私達も事前にデボットさん達と用意した馬車に乗り込んだ。
獣人の国で乗っていた馬車を参考にもう少し中が広い馬車を作っていた。
セバスさんと一緒に収納魔法を応用して見た目は普通…中身は広々の特別製の馬車だった。
【私が運ばなくていいのか?】
いつも王都に行くのはプルシア便だったので少し残念そうに聞いてくる。
「プルシアならすぐなんだけどね」
プルシアの頭を慰めるように撫でてあげる。
「今、国中の人が王都に集まっているんだぞ…そこをプルシアなんかに乗って登場してみろ。一気に知れ渡るぞ…」
「まぁみんなでのんびりと行くのも楽しそうだね!【シルバ達は大丈夫?】」
見れば広々とした馬車の中で優雅に寝転がっていた。
【たまに外に出て走ってもいいな、このまま寝ていたらイライラしそうだ】
【僕はのんびりここでミヅキといるんでいいや~】
シンクは大丈夫だと私の頭で丸まっている。
他のみんなも各々好きな場所を陣取っていた。
コハクはポカポカと日が差す窓のそばに、プルシアとレムは影になっているヒンヤリとした床にいた。
【ムーはここがいいんだ】
見ればムーは馬車に積んである樽の水の中にいた。
ぴちゃぴちゃと水の中を元気に動き回っている、しばらく元気がなさそうだったけどまた復活したみたいでよかった。
水の中のムーをツルツルと撫でると、嬉しそうに擦り寄ってくる。
「それにしてもすごいですね…この馬車」
ギルドの職員の人達が縮こまって端っこに固まっていた。
この馬車はギルドのみんなを乗せるために作ったのだ、なのでセバスさんが手伝ってくれていた。

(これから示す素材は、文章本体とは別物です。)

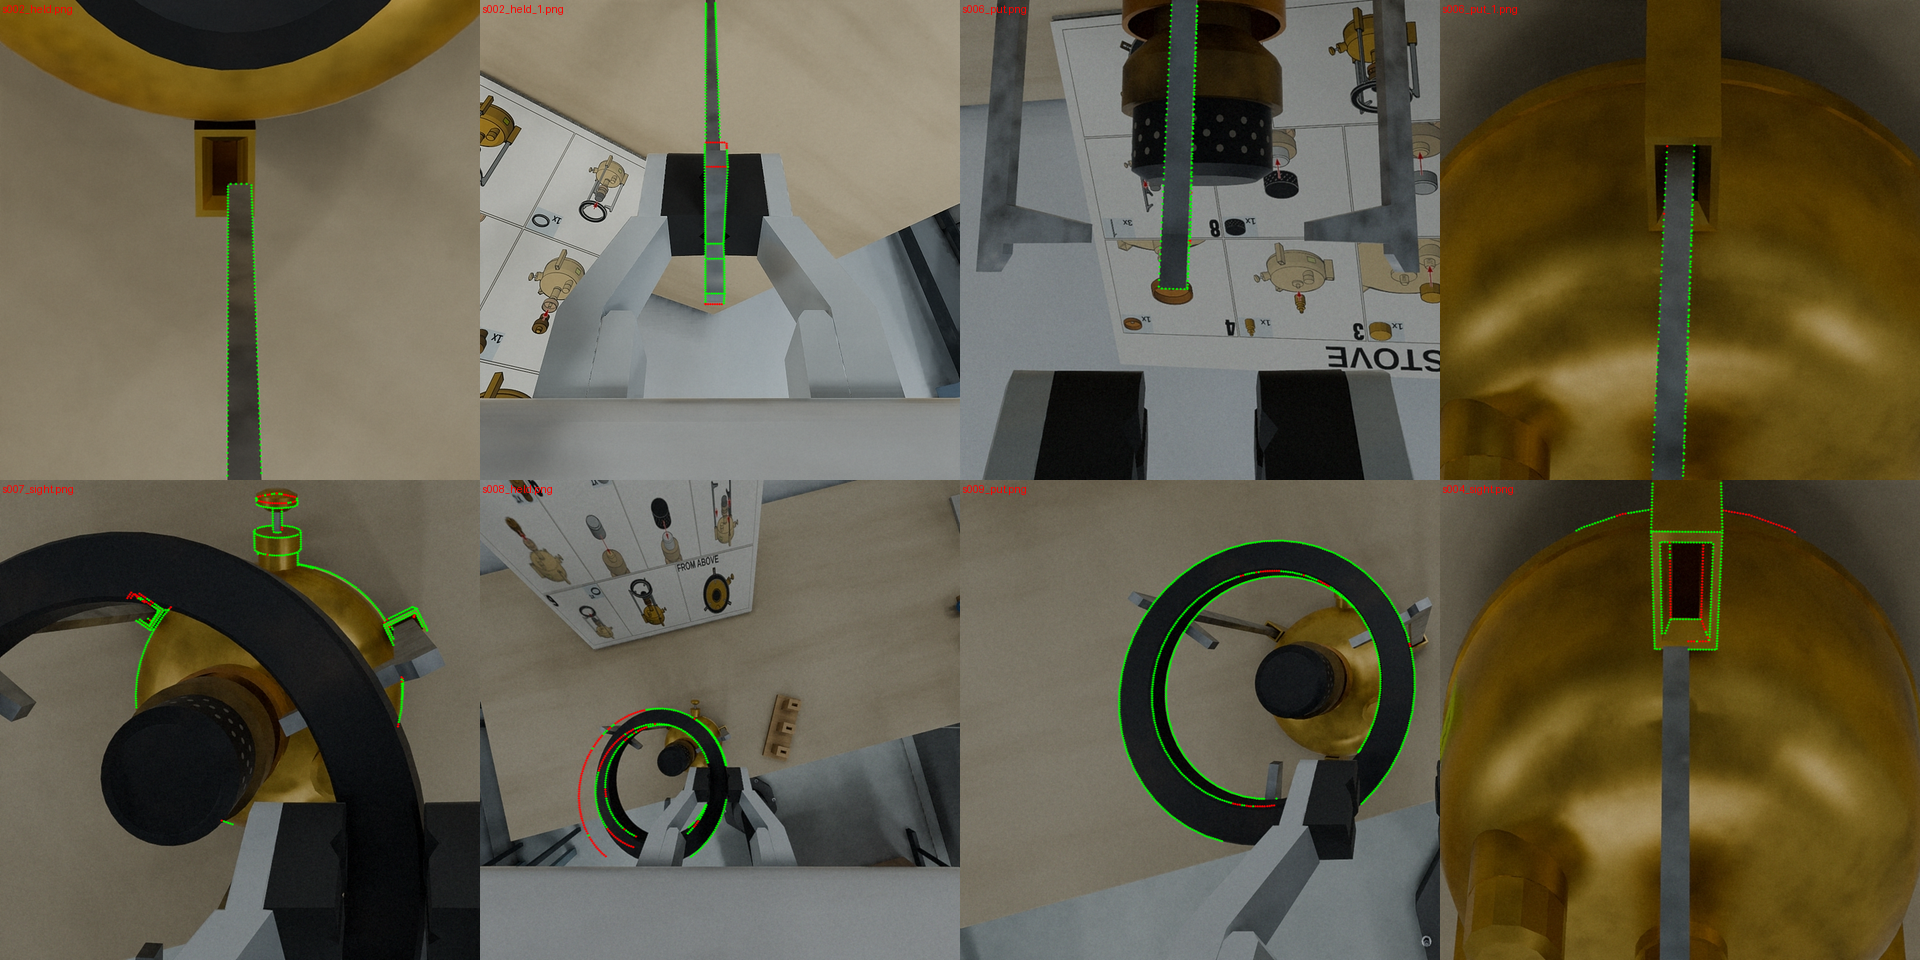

「この馬車は家としても使えますので王都に付いたら停泊させます。あなた達は好きに使いなさい」
セバスさんの言葉にギルド職員達もソワソワしだす。
「ちょっと他の場所を見てきてもいいですか?」
「私も女子部屋みたいです。フレイシア行こう」
「はい!」
職員達は自分達が寝る部屋を見に行ってしまった。
「別に床で寝りゃいいのに」
アランさんは構わずにゴロンとシルバ達の様に横になっていた。
「アランさんだって寝るところあるんだよ、ほら!」
私は天井を指さすと…そこにはたくさんの網状の物がぶら下がっていた。
「ああ、あの巨大グモの巣みたいなのか…一体なんだと思ってた」
「あれはハンモックだよあれに寝転がると包まれるような感じで楽に寝れるよ」
「へー!どれどれ…」
アランさんは起き上がると階段で上に向かう、馬車は天井が高くなり軽く柱の足場があってその間にハンモックが下がっていた。
アランさんがヒョイッとハンモックにぶら下がる。
「おお!この揺れ心地…悪くない…」
馬車の振動もあってウトウトしだす。
いくら広々と馬車を作ったけど人数分のベッドを置くのは無理そうだったのでならデッドスペースを使おうとこの案を考えたのだ!
「アランさ~んどうですか~」
天井にぶら下がるアランさんに声をかけるが反応がない…どうやら寝ているようだ。
「気持ちよさそうだな!俺も寝てみるか!」
ベイカーさんも気になるようで上に向かった。
【ミヅキ!俺もあれに乗ってみたい】
シルバがブンブンと尻尾を振って近づいきた。
【シルバも?大きいから丈夫なのじゃないと危ないかな…】
ちょっと怖いのでシルバのは下の階に作ることにした。
馬車の日当たりのいい端に作ってやるとハンモックを掴んでシルバが入りやすいように広げてやる。
【ここに入ってね】
シルバはそうっと足から入った…
【うお!足が抜けそうだ】
網目の間から前足が飛び出している。
他の網目のところからはもふもふの毛がはみ出しシルバはハンモックの中で丸くなっていた。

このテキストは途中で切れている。